The factors that have been found to influence /t/ deletion in different investigations of different Germanic languages seem to point to cross-linguistic similarities, such as segmental context. These similarities concern mainly factors that influence the amount or likelihood of /t/ deletion. However, the studies reported above also reveal some language-specific differences. These differences mainly concern the actual realization of items where the /t/ was deleted. For Dutch, for instance, Mitterer and Ernestus found that speakers kept a preceding /s/ rather short when they deleted /t/. This short /s/ could be interpreted as a cue to a deleted /t/, because in final consonant clusters, such as /st/, the /s/ was produced shorter than if it was a single segment in final position in Dutch (Mitterer and Ernestus, 2006). Interestingly, German speakers used the opposite strategy. When final /t/ in an /-st/ cluster was deleted, German speakers tended to lengthen the preceding /s/ (Zimmerer et al., 2011, 2014). The difference between Dutch and German speakers also raises interesting questions concerning the perception or restoration of deleted /t/ which will be discussed in the next section.

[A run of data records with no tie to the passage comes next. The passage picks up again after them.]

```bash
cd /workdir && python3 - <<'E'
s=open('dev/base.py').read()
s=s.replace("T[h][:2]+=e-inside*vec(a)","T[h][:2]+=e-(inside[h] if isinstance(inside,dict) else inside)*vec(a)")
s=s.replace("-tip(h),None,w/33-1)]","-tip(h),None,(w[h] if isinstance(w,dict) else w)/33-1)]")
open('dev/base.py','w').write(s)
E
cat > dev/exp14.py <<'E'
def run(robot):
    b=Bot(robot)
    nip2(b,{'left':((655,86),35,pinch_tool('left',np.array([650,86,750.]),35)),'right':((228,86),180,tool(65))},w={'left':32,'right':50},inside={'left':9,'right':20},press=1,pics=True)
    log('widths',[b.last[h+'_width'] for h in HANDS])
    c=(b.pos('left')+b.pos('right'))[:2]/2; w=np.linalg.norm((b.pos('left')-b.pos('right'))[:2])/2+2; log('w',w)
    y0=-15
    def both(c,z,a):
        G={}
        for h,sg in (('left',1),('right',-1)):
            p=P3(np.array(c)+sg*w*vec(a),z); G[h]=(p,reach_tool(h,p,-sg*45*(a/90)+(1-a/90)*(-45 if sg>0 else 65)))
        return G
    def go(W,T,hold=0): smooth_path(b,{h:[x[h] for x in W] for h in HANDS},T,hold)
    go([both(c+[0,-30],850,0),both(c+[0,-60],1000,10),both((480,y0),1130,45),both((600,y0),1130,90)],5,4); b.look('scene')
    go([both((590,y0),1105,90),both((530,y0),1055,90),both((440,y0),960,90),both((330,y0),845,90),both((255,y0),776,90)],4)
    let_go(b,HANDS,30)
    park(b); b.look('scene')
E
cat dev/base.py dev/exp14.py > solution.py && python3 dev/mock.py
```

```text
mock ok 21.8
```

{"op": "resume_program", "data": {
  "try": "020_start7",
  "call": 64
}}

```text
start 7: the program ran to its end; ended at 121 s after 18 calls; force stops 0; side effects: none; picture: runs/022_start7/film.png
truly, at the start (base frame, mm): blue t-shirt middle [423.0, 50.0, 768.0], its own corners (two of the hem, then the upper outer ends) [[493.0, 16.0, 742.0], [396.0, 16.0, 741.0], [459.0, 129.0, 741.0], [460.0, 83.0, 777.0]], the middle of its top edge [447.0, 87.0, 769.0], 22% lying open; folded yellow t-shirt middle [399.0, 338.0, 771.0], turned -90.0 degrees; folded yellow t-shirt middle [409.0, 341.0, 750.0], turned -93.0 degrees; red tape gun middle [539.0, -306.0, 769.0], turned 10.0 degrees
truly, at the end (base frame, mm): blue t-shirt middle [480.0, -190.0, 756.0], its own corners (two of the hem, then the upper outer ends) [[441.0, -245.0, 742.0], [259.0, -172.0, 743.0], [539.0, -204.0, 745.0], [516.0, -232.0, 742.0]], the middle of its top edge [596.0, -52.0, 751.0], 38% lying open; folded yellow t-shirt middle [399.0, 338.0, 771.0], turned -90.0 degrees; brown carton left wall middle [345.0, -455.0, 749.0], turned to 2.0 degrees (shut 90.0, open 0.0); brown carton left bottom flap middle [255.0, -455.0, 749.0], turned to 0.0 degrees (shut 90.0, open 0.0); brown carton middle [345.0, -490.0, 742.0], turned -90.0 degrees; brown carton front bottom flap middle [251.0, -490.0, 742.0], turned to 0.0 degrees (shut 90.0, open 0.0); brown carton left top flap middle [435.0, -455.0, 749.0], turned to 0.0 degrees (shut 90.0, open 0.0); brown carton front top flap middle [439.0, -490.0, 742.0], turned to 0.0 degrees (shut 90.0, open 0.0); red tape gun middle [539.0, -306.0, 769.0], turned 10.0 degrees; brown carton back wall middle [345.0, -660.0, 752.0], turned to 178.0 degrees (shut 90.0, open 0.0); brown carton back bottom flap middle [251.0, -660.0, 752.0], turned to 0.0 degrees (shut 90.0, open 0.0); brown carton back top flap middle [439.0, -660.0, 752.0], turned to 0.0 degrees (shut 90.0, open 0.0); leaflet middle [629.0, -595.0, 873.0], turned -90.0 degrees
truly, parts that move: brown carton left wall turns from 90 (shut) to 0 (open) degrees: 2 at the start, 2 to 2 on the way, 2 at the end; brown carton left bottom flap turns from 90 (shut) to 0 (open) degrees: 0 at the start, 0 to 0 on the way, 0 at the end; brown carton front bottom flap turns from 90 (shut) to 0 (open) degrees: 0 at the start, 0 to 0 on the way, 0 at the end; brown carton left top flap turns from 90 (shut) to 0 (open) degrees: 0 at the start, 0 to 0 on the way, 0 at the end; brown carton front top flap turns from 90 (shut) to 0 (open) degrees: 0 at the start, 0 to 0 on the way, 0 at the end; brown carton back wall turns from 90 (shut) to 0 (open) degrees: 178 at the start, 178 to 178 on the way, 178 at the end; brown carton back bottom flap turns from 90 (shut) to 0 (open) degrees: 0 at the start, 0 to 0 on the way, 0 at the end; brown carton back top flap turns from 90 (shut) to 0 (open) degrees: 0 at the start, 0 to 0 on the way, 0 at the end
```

/t/ Deletion in Perception
There have been several studies addressing the perception of naturally occurring variants of /t/, including its reduction and deletion. For instance, Sumner and Samuel (2005) investigated released and glottalized variants of final /t/ and their possible role as being represented in long-term memory. When listeners encounter variants of /t/, one could argue that instead of reconstructing the segment, they could also have stored these variants directly. While in their short-term priming experiments all variants activated the correct lexical entry equally well, the results from a long-term priming experiment suggested, that only canonically produced variants (with a full /t/) are stored in long-term memory. These findings indicate that variants with reduced /t/ can be handled well by listeners, but the results not lend support for a direct storage of these variants in long-term memory (Sumner and Samuel, 2005). Furthermore, even if we assume that variants of deleted /t/ were stored in memory, these items could interfere with other words that actually do not have the /t/ in their canonical form. For instance, when the German word hau-st (“hit—2nd PERS. SG.”) is produced without final /t/, the resulting word will be Haus (“house”). This means that listeners would still benefit greatly from strategies to reconstruct deleted /t/ even if (at least some of) the variants were stored in the mental lexicon.
The perception of reduced /t/ was also investigated with its flapped variant. Results were mixed: Some studies showed that flapped variants were perceived (measured as amount of lexical activation) as well as not-flapped variants in American English (Luce and McLennan, 2005; McLennan et al., 2005), other researchers showed that the reduced flap (e.g., unreduced flaps [pʌɾ] as opposed to reduced [pʌ]) was not as acceptable in perception than the unreduced flap (e.g., Tucker, 2007). A possible explanation for the difference between these studies is the status that has been assigned to the flap. Tucker assumed the flap version as canonical and only the reduced flap version as a reduced variant, McLennan and colleagues treated the flap as a reduced variant of an underlying /t/.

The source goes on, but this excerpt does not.